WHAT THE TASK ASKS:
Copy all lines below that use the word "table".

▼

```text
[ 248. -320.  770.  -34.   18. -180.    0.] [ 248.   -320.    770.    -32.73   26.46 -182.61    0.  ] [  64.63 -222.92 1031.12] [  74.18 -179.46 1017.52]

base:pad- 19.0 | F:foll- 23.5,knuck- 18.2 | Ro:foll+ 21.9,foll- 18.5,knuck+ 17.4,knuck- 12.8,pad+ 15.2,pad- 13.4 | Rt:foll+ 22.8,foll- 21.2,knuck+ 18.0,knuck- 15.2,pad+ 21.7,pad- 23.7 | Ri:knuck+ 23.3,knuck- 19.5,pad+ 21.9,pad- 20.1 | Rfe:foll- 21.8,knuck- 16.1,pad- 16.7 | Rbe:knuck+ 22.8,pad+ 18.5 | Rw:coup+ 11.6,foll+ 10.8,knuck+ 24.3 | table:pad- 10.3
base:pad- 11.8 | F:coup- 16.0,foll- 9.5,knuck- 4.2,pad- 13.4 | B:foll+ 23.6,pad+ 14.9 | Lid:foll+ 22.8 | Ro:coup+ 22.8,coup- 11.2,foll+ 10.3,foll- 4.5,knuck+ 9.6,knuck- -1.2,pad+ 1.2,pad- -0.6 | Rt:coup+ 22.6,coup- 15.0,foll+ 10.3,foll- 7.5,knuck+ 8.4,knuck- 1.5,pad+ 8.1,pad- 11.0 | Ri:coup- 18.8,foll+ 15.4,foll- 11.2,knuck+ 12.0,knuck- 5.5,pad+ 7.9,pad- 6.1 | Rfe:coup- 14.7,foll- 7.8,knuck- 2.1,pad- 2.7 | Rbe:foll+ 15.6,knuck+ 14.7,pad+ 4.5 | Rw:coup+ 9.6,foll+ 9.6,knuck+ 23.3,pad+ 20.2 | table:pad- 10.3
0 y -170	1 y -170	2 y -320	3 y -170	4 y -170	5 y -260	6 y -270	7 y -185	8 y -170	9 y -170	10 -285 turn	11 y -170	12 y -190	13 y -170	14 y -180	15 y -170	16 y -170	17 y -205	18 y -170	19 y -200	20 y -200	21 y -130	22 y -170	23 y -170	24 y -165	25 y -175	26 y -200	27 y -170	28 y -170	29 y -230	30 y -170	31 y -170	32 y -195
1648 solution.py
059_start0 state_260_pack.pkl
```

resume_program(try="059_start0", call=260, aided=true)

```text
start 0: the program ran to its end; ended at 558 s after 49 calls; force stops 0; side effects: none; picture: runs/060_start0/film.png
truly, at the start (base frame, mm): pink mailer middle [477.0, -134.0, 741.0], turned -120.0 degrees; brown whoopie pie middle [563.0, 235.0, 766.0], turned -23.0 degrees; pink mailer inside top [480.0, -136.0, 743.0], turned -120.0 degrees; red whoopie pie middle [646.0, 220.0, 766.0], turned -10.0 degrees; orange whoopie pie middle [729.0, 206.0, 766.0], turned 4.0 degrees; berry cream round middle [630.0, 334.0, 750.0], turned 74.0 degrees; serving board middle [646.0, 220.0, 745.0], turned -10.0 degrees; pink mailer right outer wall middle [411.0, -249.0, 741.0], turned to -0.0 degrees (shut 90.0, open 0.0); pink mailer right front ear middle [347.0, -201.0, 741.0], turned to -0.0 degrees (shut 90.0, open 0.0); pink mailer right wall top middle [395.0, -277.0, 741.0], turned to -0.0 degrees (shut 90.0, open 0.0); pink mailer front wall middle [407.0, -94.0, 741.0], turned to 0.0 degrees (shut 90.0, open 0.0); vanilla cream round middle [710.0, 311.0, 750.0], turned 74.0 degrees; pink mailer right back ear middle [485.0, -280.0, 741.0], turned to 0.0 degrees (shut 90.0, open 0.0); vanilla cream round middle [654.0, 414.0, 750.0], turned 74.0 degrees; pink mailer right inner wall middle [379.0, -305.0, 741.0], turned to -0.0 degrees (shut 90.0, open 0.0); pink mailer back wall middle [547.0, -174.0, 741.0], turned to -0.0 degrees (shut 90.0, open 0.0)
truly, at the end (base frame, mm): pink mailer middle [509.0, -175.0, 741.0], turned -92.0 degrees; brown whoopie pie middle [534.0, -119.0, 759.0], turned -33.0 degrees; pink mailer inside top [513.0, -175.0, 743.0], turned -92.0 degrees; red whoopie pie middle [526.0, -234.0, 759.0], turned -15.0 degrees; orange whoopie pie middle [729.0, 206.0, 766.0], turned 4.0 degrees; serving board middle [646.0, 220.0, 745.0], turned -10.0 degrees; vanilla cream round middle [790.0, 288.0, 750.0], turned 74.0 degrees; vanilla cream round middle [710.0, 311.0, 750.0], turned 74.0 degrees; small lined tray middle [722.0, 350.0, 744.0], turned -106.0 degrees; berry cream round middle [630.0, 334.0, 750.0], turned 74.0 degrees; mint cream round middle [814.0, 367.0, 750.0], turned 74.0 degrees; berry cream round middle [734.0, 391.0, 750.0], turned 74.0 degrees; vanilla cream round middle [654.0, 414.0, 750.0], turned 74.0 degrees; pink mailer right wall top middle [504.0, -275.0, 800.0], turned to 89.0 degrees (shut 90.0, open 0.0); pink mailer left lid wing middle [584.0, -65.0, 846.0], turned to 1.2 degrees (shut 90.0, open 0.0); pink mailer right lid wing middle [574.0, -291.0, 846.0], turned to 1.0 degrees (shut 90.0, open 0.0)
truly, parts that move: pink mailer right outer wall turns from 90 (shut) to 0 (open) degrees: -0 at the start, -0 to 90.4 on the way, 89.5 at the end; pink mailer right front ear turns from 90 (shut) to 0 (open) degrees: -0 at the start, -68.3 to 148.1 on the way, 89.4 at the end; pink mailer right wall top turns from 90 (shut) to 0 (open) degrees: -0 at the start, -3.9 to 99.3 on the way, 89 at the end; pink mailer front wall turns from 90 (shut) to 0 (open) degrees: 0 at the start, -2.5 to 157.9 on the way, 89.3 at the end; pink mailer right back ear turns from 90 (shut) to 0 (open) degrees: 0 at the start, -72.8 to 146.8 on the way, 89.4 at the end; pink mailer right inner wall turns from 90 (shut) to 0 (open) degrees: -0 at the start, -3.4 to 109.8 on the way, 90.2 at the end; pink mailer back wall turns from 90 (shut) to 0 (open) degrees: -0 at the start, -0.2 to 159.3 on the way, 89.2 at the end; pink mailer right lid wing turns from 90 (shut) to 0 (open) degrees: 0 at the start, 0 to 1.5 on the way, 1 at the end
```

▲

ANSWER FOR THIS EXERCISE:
base:pad- 19.0 | F:foll- 23.5,knuck- 18.2 | Ro:foll+ 21.9,foll- 18.5,knuck+ 17.4,knuck- 12.8,pad+ 15.2,pad- 13.4 | Rt:foll+ 22.8,foll- 21.2,knuck+ 18.0,knuck- 15.2,pad+ 21.7,pad- 23.7 | Ri:knuck+ 23.3,knuck- 19.5,pad+ 21.9,pad- 20.1 | Rfe:foll- 21.8,knuck- 16.1,pad- 16.7 | Rbe:knuck+ 22.8,pad+ 18.5 | Rw:coup+ 11.6,foll+ 10.8,knuck+ 24.3 | table:pad- 10.3
base:pad- 11.8 | F:coup- 16.0,foll- 9.5,knuck- 4.2,pad- 13.4 | B:foll+ 23.6,pad+ 14.9 | Lid:foll+ 22.8 | Ro:coup+ 22.8,coup- 11.2,foll+ 10.3,foll- 4.5,knuck+ 9.6,knuck- -1.2,pad+ 1.2,pad- -0.6 | Rt:coup+ 22.6,coup- 15.0,foll+ 10.3,foll- 7.5,knuck+ 8.4,knuck- 1.5,pad+ 8.1,pad- 11.0 | Ri:coup- 18.8,foll+ 15.4,foll- 11.2,knuck+ 12.0,knuck- 5.5,pad+ 7.9,pad- 6.1 | Rfe:coup- 14.7,foll- 7.8,knuck- 2.1,pad- 2.7 | Rbe:foll+ 15.6,knuck+ 14.7,pad+ 4.5 | Rw:coup+ 9.6,foll+ 9.6,knuck+ 23.3,pad+ 20.2 | table:pad- 10.3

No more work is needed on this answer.